The wine list is exhaustive too but seemed to lack many of the new world wines and so we found it hard to order the red wine we had in mind to complement the main course. The one Chilean wine we eventually chose, they ran out of earlier that evening and the waiter was unable to really recommend a wine suitable to our taste. I do think that at restaurants, at a certain level, waiters should not only be educated in the ingredients and dishes served but in the wine as well.
For main course I ordered a duck with red curry and coconut rice and my friend ordered the mulled with lychees and sweet basil curry. The curries were served on ebony plates with the rice served in matching bowls. Both came out piping hot. My duck curry was rich and the meat melted in the mouth without being fatty. The mullet was delicious marinated in light eastern Asian spices. The fish flaked at the touch of a fork. Faultless.
We passed on dessert and instead went down stairs for cocktails. Downstairs is more traditional in its Japanese style. It is still dark with alcoves and small seating around the room. The bar is sunken so that the bar staff was the same hight as us sitting on bar stools.

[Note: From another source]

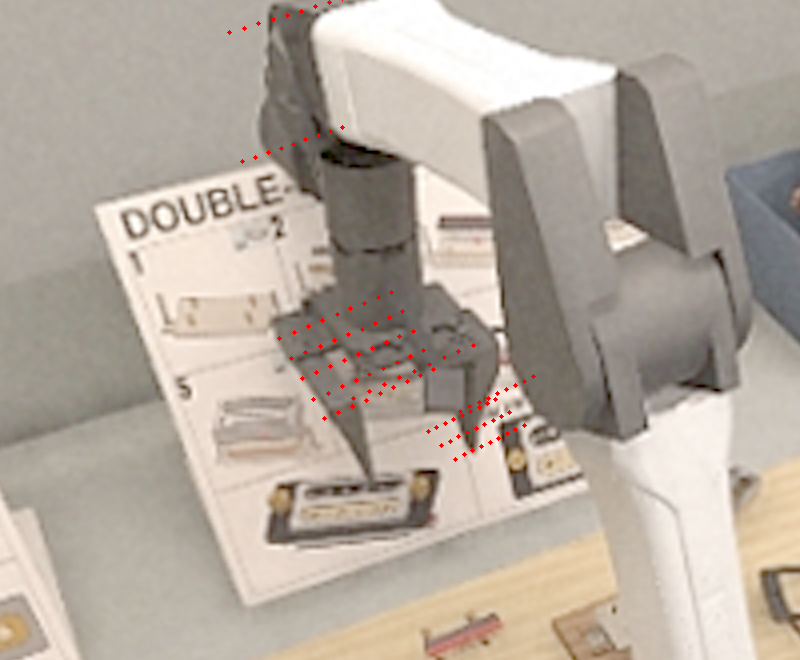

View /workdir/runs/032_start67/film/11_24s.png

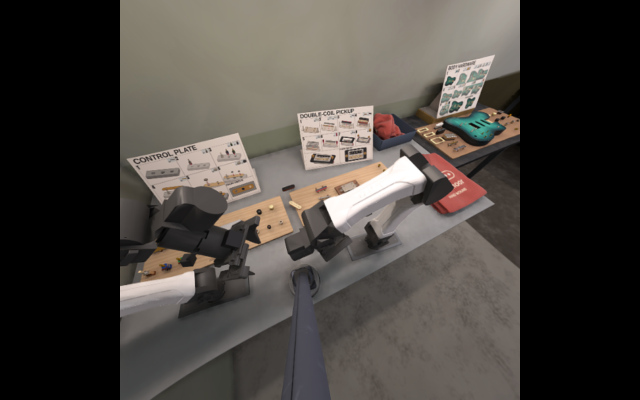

Before I give my overall score the toilets are worth a mention. The men’s and ladies are next to each other but as you turn into the corner it is full of mirrors so that it is difficult not to walk into the door. When you walk in the mirror theme carries on and the additional surprise is at the sink you see men’s hands! This is because the men’s and ladies sinks are connected and there is space where you put your hands so you can see (and if unlucky) touch the opposite sex’s hands.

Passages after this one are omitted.